United States Supreme Court

46 U.S. 382

United States  v.  Bank of the United States


THIS case was brought up, by writ of error, from the Circuit Court of the United States for the Eastern District of Pennsylvania, and was a continuation of the same case, between the same parties, which was reported in 2 How., 711.

Being sent back to the Circuit Court, it came up for trial in November, 1844, when the jury, under the instructions of the court, found a verdict for the defendants below, viz. the bank.

At the trial, the following bill of exceptions was filed, which brought the case again to this court.

Bill of Exceptions.

Be it remembered, that at the sessions of April, A. D., 1838, came the United States of America into the Circuit Court of the United States for the Eastern District of Pennsylvania, and impleaded the President, Directors, and Company of the Bank of the United States, in a certain plea of trespass in the case, &c., in which the said plaintiffs declared (prout narr.) and the said defendants pleaded (prout pleas). And thereupon issue was joined between them.

And afterwards, to wit, at a session of said court, held at the city of Philadelphia, before the Honorable Archibald Randall, judge of the said court, on the day of November, A. D., 1844, the aforesaid issue between the said parties came to be tried by a jury of the said district, duly impanelled (prout jury), at which day came as well the plaintiff as the said defendant, by their respective attorneys; and the jurors aforesaid, impanelled to try the issues aforesaid, being also called, came, and were then and there in due manner chosen and sworn, or affirmed, to try the said issues; and, upon the trial, the counsel of the said plaintiffs stated their demand to be for $170,041.18, with interest,-the balance unpaid,-due to the plaintiffs as holders of 66,692 shares of the capital stock of defendants, of $3.50 per share, being the amount of a dividend of half-yearly profits declared by the defendants in the month of July, A. D., 1834. And to maintain the said issue on the part of the plaintiffs, proved that they were then the holders of said shares of stock, and gave in evidence a resolution of the directors of the said defendants made on the 7th July, 1834 (prout), and their advertisement in one of the daily newspapers of Philadelphia (prout), and the account of the said defendants in their books with the plaintiffs for the first half-year of 1833 (prout).

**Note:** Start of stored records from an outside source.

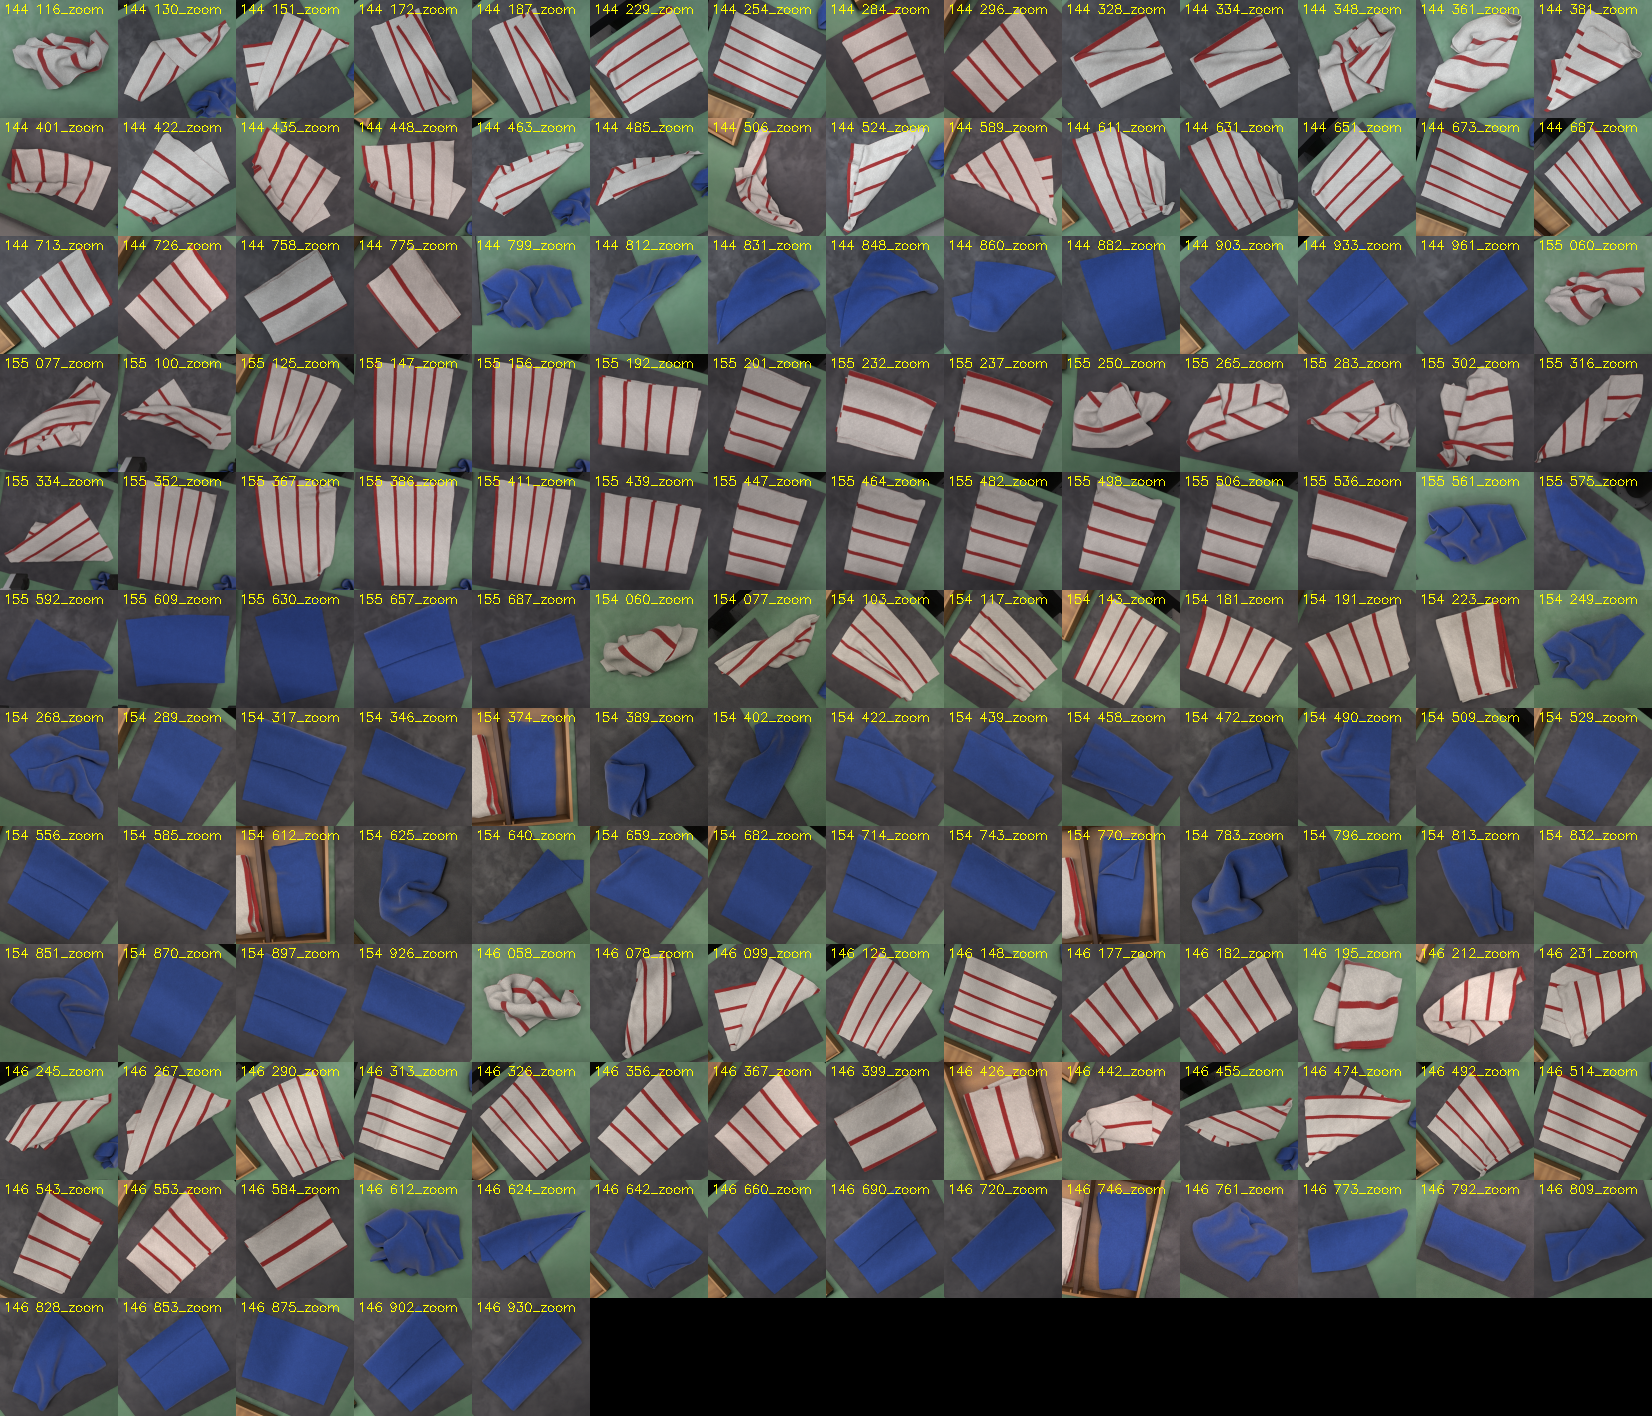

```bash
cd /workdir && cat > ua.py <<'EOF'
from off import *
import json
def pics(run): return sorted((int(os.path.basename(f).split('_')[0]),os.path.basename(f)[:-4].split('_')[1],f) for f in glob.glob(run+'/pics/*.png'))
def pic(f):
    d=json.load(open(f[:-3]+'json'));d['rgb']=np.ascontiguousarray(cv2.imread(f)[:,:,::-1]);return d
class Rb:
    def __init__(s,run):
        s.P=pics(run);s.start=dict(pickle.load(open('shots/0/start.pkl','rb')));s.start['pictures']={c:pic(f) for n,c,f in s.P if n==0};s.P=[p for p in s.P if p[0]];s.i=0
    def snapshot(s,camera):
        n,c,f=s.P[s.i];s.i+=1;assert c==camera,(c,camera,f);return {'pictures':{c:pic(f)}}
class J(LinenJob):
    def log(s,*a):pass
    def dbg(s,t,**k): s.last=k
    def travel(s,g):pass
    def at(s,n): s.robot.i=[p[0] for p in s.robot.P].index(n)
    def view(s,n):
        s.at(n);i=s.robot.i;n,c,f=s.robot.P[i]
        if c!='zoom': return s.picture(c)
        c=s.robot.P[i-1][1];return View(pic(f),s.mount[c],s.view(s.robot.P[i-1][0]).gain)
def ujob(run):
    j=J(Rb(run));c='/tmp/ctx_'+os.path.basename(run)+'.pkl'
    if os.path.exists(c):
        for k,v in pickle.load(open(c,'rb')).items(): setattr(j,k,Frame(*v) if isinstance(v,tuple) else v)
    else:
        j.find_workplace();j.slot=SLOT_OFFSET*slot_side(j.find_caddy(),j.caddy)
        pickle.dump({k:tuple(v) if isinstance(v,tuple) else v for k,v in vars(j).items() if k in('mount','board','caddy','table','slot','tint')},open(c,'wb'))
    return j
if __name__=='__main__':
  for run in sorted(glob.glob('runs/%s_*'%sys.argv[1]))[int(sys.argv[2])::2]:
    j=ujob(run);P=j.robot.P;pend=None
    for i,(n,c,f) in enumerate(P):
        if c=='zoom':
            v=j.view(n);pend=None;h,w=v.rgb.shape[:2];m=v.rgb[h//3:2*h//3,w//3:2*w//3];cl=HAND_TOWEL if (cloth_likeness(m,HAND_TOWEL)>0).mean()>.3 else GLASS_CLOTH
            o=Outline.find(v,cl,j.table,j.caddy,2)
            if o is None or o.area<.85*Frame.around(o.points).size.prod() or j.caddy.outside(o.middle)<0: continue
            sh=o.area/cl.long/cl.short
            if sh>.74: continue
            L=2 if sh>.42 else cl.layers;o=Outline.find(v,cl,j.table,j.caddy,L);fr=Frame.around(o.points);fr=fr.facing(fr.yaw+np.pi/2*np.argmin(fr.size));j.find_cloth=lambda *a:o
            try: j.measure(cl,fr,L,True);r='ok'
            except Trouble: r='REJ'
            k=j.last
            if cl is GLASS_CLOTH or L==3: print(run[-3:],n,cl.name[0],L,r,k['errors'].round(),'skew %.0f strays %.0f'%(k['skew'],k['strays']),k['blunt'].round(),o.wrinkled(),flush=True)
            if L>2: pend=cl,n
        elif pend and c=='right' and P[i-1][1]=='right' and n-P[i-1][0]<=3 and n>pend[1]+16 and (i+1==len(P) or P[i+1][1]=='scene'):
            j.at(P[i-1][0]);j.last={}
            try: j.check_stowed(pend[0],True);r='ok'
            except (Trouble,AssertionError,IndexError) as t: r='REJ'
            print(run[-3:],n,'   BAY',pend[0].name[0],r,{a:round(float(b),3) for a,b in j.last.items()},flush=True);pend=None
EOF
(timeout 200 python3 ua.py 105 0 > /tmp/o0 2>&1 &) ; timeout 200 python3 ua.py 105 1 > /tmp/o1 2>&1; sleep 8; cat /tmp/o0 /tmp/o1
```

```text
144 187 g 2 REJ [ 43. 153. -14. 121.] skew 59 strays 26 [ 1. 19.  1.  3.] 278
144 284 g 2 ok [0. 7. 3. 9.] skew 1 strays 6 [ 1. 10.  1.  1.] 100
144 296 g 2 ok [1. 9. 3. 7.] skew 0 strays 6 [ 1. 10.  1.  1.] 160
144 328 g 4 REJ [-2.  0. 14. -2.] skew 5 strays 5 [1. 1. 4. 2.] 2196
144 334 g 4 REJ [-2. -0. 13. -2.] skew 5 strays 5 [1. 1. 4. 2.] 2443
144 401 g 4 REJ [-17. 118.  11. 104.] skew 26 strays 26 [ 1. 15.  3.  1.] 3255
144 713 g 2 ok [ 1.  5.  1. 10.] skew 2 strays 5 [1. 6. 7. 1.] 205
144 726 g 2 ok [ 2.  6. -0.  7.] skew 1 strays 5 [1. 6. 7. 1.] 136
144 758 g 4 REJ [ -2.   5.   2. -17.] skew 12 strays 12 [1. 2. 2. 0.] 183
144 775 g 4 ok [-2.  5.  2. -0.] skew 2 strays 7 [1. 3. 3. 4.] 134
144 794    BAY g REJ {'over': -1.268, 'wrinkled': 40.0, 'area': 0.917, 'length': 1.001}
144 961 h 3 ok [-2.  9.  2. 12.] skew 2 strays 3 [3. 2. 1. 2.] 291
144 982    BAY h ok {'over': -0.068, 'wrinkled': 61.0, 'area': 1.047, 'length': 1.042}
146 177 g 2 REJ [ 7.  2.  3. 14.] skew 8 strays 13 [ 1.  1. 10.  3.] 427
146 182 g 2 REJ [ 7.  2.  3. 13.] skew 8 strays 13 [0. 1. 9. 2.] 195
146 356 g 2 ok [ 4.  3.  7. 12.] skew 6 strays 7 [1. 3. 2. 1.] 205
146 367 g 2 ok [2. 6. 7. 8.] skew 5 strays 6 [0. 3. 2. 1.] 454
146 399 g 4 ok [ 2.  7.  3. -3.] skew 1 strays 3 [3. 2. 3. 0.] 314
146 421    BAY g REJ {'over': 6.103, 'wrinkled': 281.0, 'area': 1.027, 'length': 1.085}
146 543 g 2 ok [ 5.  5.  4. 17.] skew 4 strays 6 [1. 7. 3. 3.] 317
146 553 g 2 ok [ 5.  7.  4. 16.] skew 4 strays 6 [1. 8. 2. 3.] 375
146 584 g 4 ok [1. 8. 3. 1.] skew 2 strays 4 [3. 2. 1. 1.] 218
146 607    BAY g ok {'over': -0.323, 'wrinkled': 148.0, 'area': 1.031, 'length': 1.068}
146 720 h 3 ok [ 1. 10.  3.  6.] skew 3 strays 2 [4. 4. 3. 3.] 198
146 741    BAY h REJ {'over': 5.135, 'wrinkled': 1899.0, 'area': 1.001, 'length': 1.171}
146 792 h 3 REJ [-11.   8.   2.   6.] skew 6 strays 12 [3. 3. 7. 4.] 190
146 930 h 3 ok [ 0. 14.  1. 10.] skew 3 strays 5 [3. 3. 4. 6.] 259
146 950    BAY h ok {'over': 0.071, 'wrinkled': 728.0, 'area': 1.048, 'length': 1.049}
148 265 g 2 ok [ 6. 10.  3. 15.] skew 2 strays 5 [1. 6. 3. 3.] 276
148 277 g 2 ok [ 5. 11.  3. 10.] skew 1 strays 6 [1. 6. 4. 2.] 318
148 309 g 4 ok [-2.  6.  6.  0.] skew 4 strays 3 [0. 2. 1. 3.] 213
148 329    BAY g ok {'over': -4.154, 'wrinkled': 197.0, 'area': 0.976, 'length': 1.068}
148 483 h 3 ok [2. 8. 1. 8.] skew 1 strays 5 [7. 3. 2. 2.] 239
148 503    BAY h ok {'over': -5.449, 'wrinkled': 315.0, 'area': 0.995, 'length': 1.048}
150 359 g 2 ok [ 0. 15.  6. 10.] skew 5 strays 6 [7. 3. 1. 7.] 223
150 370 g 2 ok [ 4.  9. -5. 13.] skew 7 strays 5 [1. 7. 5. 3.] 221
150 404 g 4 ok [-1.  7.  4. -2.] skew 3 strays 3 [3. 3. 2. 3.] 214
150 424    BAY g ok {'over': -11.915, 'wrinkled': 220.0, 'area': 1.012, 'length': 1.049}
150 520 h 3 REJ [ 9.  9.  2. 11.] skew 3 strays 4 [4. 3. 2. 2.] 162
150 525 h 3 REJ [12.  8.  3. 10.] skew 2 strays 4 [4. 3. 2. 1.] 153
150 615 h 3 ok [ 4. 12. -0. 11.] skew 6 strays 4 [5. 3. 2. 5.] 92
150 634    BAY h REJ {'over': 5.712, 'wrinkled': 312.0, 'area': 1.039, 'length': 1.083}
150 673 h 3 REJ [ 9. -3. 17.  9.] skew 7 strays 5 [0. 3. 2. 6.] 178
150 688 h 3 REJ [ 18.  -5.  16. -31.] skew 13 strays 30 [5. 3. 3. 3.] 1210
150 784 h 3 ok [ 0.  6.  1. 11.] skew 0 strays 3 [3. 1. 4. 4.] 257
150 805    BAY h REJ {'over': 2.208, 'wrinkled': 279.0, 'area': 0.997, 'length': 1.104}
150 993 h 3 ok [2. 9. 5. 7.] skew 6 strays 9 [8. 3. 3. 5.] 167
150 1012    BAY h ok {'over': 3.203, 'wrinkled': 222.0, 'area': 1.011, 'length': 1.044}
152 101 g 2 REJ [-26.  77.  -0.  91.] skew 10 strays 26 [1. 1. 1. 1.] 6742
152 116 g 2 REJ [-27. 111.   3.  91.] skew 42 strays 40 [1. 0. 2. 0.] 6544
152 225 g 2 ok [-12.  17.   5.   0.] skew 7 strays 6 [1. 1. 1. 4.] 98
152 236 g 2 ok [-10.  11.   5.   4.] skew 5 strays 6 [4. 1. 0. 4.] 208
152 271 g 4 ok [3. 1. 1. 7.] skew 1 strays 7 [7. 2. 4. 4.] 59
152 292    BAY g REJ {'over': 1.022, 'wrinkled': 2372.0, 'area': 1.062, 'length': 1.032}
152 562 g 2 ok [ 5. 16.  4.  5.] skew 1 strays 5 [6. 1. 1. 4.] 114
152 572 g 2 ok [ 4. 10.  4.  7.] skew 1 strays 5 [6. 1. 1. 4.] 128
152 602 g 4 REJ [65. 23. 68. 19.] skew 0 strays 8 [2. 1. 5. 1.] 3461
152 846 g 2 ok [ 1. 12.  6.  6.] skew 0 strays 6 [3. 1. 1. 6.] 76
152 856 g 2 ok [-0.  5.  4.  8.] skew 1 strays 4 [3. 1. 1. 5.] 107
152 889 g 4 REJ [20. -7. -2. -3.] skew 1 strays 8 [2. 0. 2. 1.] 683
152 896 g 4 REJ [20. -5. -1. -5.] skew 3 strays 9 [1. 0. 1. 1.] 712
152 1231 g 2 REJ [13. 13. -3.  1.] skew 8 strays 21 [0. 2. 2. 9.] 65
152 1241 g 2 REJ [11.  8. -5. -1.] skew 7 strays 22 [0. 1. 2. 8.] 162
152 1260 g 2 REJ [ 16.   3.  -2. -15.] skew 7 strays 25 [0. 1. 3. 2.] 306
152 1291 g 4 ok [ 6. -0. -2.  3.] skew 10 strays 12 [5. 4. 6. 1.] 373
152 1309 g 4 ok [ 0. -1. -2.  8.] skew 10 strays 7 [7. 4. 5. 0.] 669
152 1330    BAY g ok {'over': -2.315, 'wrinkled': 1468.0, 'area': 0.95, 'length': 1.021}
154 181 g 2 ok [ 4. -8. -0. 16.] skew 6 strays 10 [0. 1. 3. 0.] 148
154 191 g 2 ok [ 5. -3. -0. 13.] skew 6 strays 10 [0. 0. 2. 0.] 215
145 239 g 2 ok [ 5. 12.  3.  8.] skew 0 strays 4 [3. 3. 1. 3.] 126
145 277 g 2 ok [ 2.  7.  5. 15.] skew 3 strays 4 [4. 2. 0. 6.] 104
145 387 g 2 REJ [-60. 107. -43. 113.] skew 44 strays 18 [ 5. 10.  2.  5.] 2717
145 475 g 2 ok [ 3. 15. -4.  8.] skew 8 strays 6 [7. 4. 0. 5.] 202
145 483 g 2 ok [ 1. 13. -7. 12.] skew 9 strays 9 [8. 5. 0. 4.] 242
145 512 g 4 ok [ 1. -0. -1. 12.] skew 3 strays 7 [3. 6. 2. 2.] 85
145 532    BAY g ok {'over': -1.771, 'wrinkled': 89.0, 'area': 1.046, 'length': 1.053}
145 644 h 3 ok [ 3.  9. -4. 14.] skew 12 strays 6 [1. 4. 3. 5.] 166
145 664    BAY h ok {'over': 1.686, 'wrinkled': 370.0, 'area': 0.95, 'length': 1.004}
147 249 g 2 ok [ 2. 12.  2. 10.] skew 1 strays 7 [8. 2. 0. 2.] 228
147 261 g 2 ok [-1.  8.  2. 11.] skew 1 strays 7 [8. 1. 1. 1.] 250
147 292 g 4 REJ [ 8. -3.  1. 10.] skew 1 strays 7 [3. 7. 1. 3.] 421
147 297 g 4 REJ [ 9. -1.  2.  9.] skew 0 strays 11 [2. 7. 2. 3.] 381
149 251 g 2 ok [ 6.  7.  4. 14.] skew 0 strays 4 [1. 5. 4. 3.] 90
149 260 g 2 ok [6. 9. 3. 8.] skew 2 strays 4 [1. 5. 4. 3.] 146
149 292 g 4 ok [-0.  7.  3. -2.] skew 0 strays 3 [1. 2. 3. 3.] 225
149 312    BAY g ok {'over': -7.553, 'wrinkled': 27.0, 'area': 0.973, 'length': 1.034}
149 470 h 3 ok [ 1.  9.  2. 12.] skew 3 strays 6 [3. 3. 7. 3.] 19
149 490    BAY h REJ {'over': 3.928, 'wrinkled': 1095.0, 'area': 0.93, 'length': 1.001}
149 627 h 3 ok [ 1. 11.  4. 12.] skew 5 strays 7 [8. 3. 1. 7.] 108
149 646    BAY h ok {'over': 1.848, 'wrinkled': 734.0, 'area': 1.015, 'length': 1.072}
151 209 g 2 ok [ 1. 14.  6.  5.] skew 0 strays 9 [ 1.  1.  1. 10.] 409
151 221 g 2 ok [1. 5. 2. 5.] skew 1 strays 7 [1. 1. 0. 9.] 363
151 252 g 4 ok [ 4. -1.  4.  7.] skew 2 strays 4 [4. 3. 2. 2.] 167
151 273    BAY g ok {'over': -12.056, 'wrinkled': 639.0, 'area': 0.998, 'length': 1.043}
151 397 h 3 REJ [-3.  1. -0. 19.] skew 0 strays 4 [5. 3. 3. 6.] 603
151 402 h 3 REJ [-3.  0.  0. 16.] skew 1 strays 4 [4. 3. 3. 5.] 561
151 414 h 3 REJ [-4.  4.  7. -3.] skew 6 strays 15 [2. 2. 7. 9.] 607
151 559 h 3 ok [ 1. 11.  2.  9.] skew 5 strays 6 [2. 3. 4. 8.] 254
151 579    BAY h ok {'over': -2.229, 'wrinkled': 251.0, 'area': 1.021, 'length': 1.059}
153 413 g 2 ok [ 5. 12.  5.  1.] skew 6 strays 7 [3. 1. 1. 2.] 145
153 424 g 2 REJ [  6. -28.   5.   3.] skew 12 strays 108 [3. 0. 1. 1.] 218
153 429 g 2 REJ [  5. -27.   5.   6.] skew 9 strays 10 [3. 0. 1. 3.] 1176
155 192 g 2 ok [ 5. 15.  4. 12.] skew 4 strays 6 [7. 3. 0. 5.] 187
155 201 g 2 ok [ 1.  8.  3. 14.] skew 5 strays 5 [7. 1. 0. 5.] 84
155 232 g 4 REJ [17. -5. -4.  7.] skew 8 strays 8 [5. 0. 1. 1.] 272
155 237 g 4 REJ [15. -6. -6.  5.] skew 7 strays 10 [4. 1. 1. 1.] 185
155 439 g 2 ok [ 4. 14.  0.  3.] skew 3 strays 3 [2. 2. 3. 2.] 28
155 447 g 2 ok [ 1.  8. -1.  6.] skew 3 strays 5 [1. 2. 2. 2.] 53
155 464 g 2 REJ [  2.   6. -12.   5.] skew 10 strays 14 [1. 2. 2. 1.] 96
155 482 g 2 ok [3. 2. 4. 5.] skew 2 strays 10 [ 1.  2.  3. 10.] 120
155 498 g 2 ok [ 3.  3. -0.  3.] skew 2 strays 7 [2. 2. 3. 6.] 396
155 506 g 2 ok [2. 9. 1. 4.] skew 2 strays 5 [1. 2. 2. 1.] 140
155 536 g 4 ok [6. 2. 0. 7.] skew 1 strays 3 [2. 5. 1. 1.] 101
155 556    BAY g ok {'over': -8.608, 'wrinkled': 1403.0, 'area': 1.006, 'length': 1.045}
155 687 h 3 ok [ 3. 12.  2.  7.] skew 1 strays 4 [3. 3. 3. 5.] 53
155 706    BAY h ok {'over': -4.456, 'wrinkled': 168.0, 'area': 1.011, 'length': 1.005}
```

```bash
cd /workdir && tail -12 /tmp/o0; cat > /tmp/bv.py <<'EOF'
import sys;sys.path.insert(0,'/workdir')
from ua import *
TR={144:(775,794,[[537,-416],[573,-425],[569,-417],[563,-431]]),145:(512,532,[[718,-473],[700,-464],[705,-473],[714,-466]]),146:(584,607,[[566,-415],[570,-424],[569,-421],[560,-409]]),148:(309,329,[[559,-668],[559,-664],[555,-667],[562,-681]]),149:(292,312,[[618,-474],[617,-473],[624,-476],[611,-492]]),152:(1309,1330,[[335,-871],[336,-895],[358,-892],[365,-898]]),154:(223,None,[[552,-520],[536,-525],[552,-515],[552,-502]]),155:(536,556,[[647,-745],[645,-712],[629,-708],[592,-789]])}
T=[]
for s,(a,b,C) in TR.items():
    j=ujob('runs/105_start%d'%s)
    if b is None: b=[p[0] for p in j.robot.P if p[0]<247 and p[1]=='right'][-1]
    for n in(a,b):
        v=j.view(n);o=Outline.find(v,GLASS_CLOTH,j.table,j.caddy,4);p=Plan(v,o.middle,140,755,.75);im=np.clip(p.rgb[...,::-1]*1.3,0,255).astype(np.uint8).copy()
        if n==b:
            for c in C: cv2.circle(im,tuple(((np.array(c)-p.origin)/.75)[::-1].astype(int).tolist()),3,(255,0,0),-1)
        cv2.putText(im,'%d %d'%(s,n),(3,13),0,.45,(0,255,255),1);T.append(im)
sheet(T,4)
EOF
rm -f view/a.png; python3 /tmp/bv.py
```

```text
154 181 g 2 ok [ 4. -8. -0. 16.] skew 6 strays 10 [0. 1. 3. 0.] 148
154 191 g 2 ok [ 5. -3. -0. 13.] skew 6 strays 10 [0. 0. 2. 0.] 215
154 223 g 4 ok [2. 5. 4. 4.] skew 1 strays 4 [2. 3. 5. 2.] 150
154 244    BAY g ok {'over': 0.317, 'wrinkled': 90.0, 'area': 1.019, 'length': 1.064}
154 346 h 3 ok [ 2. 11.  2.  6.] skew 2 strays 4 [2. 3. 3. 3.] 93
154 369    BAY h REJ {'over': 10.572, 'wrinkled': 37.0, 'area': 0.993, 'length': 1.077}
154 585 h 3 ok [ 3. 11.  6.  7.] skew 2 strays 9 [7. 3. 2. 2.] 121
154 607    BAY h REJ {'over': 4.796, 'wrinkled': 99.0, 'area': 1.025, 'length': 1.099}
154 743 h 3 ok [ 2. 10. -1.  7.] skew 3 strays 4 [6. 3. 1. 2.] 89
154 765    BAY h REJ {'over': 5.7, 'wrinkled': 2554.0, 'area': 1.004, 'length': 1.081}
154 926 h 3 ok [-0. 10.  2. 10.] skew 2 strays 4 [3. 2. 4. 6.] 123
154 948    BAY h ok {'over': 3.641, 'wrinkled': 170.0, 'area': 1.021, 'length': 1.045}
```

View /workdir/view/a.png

And the defendants, to maintain the said issue on their part, gave in evidence a bill of exchange, drawn and dated at the treasury department of the United States, Washington, 7th February, 1833, by the Secretary of the Treasury on the Minister and Secretary of State for the Department of Finance of the kingdom of France for 4,856,666 66/100 francs, payable at sight to the order of defendants' cashier (prout bill); and the several indorsements thereon, (prout); and a writing of the same date with the said bill, under the seal of the United States and hand of the President, dated at Washington (prout); and the presentment and refusal of payment and protest of said bill, at Paris, on the 22d of March, 1833 (prout); protest, and a notice thereof by defendants, through their cashier, to the said Secretary of the Treasury, in a letter of 26th April, 1833 (prout); and the return of said bill and protest to the said Secretary of the Treasury, in a letter from the said defendants' cashier, dated 13th May, 1833, with an account annexed; in which letter and account demand was made of the payment of the principal of the said bill, with costs and charges of protest and interest thereon, and damages on said principal, at fifteen per cent. (prout letter and account); and proved the then rate of exchange to have been as therein stated; and gave in evidence a statute of the State of Maryland (prout), passed in 1785, and an article of the commercial code of France (prout); and the correspondence (prout) between the Secretary of the Treasury and the defendants, concerning said bill, before and after the drawing thereof, and proved the allowance by the Secretary of the Treasury of a credit for, and payment thus made, of the principal of said bill; and further proved the presentment to the accounting officers of the treasury, and their rejection and disallowance of a claim on the part of the defendants, for a credit of the said fifteen per cent. thereon, and said cost and charges of protest (prout exemplification); and the said defendants claimed on the said trial a credit for and to set off defalk.: the same claims being, as they alleged, in amount equal to the claim of the plaintiffs.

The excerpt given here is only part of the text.